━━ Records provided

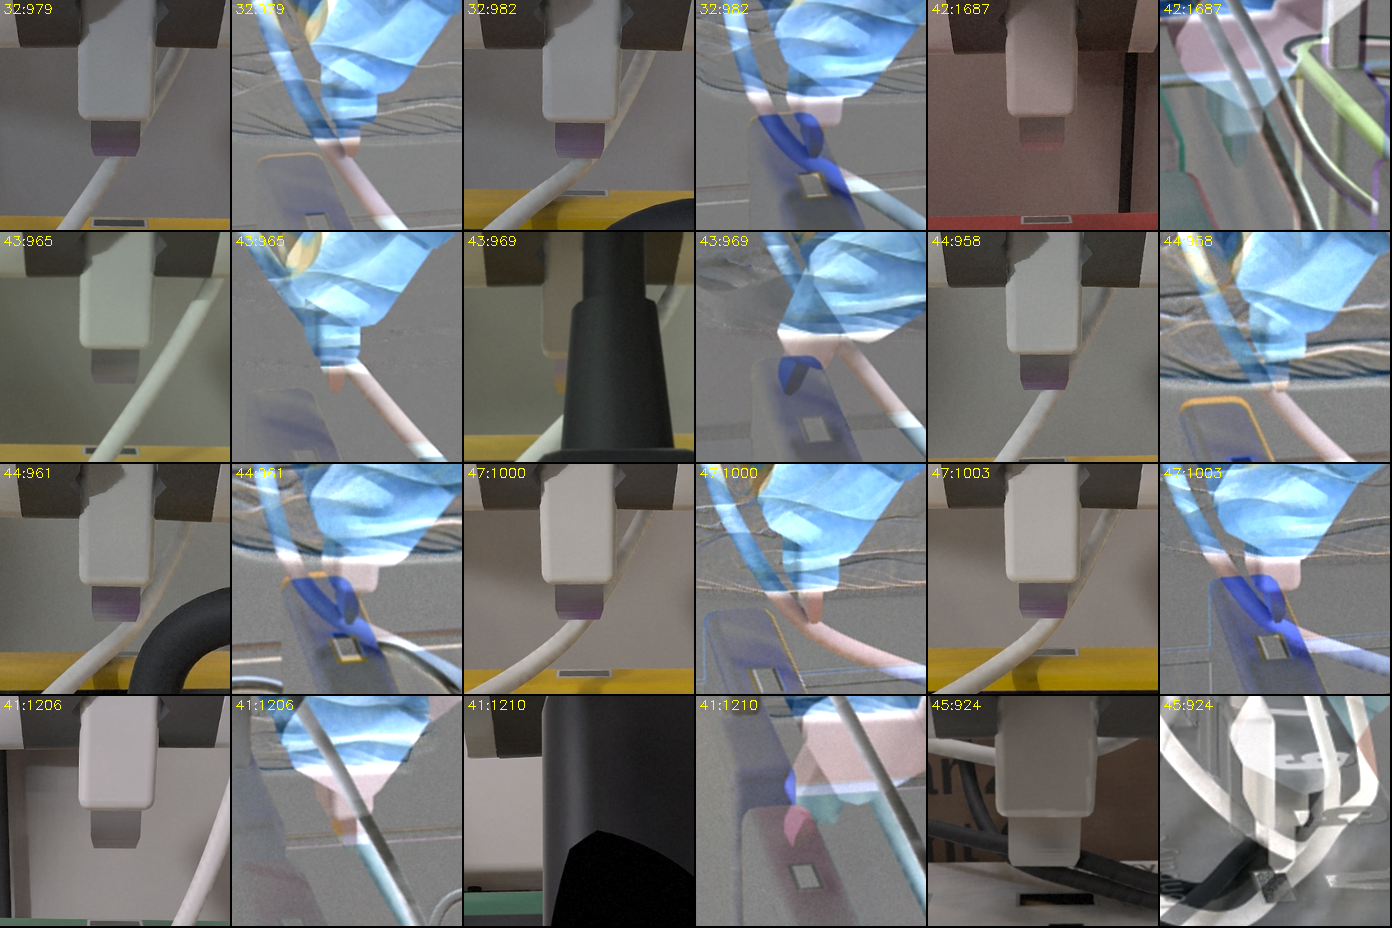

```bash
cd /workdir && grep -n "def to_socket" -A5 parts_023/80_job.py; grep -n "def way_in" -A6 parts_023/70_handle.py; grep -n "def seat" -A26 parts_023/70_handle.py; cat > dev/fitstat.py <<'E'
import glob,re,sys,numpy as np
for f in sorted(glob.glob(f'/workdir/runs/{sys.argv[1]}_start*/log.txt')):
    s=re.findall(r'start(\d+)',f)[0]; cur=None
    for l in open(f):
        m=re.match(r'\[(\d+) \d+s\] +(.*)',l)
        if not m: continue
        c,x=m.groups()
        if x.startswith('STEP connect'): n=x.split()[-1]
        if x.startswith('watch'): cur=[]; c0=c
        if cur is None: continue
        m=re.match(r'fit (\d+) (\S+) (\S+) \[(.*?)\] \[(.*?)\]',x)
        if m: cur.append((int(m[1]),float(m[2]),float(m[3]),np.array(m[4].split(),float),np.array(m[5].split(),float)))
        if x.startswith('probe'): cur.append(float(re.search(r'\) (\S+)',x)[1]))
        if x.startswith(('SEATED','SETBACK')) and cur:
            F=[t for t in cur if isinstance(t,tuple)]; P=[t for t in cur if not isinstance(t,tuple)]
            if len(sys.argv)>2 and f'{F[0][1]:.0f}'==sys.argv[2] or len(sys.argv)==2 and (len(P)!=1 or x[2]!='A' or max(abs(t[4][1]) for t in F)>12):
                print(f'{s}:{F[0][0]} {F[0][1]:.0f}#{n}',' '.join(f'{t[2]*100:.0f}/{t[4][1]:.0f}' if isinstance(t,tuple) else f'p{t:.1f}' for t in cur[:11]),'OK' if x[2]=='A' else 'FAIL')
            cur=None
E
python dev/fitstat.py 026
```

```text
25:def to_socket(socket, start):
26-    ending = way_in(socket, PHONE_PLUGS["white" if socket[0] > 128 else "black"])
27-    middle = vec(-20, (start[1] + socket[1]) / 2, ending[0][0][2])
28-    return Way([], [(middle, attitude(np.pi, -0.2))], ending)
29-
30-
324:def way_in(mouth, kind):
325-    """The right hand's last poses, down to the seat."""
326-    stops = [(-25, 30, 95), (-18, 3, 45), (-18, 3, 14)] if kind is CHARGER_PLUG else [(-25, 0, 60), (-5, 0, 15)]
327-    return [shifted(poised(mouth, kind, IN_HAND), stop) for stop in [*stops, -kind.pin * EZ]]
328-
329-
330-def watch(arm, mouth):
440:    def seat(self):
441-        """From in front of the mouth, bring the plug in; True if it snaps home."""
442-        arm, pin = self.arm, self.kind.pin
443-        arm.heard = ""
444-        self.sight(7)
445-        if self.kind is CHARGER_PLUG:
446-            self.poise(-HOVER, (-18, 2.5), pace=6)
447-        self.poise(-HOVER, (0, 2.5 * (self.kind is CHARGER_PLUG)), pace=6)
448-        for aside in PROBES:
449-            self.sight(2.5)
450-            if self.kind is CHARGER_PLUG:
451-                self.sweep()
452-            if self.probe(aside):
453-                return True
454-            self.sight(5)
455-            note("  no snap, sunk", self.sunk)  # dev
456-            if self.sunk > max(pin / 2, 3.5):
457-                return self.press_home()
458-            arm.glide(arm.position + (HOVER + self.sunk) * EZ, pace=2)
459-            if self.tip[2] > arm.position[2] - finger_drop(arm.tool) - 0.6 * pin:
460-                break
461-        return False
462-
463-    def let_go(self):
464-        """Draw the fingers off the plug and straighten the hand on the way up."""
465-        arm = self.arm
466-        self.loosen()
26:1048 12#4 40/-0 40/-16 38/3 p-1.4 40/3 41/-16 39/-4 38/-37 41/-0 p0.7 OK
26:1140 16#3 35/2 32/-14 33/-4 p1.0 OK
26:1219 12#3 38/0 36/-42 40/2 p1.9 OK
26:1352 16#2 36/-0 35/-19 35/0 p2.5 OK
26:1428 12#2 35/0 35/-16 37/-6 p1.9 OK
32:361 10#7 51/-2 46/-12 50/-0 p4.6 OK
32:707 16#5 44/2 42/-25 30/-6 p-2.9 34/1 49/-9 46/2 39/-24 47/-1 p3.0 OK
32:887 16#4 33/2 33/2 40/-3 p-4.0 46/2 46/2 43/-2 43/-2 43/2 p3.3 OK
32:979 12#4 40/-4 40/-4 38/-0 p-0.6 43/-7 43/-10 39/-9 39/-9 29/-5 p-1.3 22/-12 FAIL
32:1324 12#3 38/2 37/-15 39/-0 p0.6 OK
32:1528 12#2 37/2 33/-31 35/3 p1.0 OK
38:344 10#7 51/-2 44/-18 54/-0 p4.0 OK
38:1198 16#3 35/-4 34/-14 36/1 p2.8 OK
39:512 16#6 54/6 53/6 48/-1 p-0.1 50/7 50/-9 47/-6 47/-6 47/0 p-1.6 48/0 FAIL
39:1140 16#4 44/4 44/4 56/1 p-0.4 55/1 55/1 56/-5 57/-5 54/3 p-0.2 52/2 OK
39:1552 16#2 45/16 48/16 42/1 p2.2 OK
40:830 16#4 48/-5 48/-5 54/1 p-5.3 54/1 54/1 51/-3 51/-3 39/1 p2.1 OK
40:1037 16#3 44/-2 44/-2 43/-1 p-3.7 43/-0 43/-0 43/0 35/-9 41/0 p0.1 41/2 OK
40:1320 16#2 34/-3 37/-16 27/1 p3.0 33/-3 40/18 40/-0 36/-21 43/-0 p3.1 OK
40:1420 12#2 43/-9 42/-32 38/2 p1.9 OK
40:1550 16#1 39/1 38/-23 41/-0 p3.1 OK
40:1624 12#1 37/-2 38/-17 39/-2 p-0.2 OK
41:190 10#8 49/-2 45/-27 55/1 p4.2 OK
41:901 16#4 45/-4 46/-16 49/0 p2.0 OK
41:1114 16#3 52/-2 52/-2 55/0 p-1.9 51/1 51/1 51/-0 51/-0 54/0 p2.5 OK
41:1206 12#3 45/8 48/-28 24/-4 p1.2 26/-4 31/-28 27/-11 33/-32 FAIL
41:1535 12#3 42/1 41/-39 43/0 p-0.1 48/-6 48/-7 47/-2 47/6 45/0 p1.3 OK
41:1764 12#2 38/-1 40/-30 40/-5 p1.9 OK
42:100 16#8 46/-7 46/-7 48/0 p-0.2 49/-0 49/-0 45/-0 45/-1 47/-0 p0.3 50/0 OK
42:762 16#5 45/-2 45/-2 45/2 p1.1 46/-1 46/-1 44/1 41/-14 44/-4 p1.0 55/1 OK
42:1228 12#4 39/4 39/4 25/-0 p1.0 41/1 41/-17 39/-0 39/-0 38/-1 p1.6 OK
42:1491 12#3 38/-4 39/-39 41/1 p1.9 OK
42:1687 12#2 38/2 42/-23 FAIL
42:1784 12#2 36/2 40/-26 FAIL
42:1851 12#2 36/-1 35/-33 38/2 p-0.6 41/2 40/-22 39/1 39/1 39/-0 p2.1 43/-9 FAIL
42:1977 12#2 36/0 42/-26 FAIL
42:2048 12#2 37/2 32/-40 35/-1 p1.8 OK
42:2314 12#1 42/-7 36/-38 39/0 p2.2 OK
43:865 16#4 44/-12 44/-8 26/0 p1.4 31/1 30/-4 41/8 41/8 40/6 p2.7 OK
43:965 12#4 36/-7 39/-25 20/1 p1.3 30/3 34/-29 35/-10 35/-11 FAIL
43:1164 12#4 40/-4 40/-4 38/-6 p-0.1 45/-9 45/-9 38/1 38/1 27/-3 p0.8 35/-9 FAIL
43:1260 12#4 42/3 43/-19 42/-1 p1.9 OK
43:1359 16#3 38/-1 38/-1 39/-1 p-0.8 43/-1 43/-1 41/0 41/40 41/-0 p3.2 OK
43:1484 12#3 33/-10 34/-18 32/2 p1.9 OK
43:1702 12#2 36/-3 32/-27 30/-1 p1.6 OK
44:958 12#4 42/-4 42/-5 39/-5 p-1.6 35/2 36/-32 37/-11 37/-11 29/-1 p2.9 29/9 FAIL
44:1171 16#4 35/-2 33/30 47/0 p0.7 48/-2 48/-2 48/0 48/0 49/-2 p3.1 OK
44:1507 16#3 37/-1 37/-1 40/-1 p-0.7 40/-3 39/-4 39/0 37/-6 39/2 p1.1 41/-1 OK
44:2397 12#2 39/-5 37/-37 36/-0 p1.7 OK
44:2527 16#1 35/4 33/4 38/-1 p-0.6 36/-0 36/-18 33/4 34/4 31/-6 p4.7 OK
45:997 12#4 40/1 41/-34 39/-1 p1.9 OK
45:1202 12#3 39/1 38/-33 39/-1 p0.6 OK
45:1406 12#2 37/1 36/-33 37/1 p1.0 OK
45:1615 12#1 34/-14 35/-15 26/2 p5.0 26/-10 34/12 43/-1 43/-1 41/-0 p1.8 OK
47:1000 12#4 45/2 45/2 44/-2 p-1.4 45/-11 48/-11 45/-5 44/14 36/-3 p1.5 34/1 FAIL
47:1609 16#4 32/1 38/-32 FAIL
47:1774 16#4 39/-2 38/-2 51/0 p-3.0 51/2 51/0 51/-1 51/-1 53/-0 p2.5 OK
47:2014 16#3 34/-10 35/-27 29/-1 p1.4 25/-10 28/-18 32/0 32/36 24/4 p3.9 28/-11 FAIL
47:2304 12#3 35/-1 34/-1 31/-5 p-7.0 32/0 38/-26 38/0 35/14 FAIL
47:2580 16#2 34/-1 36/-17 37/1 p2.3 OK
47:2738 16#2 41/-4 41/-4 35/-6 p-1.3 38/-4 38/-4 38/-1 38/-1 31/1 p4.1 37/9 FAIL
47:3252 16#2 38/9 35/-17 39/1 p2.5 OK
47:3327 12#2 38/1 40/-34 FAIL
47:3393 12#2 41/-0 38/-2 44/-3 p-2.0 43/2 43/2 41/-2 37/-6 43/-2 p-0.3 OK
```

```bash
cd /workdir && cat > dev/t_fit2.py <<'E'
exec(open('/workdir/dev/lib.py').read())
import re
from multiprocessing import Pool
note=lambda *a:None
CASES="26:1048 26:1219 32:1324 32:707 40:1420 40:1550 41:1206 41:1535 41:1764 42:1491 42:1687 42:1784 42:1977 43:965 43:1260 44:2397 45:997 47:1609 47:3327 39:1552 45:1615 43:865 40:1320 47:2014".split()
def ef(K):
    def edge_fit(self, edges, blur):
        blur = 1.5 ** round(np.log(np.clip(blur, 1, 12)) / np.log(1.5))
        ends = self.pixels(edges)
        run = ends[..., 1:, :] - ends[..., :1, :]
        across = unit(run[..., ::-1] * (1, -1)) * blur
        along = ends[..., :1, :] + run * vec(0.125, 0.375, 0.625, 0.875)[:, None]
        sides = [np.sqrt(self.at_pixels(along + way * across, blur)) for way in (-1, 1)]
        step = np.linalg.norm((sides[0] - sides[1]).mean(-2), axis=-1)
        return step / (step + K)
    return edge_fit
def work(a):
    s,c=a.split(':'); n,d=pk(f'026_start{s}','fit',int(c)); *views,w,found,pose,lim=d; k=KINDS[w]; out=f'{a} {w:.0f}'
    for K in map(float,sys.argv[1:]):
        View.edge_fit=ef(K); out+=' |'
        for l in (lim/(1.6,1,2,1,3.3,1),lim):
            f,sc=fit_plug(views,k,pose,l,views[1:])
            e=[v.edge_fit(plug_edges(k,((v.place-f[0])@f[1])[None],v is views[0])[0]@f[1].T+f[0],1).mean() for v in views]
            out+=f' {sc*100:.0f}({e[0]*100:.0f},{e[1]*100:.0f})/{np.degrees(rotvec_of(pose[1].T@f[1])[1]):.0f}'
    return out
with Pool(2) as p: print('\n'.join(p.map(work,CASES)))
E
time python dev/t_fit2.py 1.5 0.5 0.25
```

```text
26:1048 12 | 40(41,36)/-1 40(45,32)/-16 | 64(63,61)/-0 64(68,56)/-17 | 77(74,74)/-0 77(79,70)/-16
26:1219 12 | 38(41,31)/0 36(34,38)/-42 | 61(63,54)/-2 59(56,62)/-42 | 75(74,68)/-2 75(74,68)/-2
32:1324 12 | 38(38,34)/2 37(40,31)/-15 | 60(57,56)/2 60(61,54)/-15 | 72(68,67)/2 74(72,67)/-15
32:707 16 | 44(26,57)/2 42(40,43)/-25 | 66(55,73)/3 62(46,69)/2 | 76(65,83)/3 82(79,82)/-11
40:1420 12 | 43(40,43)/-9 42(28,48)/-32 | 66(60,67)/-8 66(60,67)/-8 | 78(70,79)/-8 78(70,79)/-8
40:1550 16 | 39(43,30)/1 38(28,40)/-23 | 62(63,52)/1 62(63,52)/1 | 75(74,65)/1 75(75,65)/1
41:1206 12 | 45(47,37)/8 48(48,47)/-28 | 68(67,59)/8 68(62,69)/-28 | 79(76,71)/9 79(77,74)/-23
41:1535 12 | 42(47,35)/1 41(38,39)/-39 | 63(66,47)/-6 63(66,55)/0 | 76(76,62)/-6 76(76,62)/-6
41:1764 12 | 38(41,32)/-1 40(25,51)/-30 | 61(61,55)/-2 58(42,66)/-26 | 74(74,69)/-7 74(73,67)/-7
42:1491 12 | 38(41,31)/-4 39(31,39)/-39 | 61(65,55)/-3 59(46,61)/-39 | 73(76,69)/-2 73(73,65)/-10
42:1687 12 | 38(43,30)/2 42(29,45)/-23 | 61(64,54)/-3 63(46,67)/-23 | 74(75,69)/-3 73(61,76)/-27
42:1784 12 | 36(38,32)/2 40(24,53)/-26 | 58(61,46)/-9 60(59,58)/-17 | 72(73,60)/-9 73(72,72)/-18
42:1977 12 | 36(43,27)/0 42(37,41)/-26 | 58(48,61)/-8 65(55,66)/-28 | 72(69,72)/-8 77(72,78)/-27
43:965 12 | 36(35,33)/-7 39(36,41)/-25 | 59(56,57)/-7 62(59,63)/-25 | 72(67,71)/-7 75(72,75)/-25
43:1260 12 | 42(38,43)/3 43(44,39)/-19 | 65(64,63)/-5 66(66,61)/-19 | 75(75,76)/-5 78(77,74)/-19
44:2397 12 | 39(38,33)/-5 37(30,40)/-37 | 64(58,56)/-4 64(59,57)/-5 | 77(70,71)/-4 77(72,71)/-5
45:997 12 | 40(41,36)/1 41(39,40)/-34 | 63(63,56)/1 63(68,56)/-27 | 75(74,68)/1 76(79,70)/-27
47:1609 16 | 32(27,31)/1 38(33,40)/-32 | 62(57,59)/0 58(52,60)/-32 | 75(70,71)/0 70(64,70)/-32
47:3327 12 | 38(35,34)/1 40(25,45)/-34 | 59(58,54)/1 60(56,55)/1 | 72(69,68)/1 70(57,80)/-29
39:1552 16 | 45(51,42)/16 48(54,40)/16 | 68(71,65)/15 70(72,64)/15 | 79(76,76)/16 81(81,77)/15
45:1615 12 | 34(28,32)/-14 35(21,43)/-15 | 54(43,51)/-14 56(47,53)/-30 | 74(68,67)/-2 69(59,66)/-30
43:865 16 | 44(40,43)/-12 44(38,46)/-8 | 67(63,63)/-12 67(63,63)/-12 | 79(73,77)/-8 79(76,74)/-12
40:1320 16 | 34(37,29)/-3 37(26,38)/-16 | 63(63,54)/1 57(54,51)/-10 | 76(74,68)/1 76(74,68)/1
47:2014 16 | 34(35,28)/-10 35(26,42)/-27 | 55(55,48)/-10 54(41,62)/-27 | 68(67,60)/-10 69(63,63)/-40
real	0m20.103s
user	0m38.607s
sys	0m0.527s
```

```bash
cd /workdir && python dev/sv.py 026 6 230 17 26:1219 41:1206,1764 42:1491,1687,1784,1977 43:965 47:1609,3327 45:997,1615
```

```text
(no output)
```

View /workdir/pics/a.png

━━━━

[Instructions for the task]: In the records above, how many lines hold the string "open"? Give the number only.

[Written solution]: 2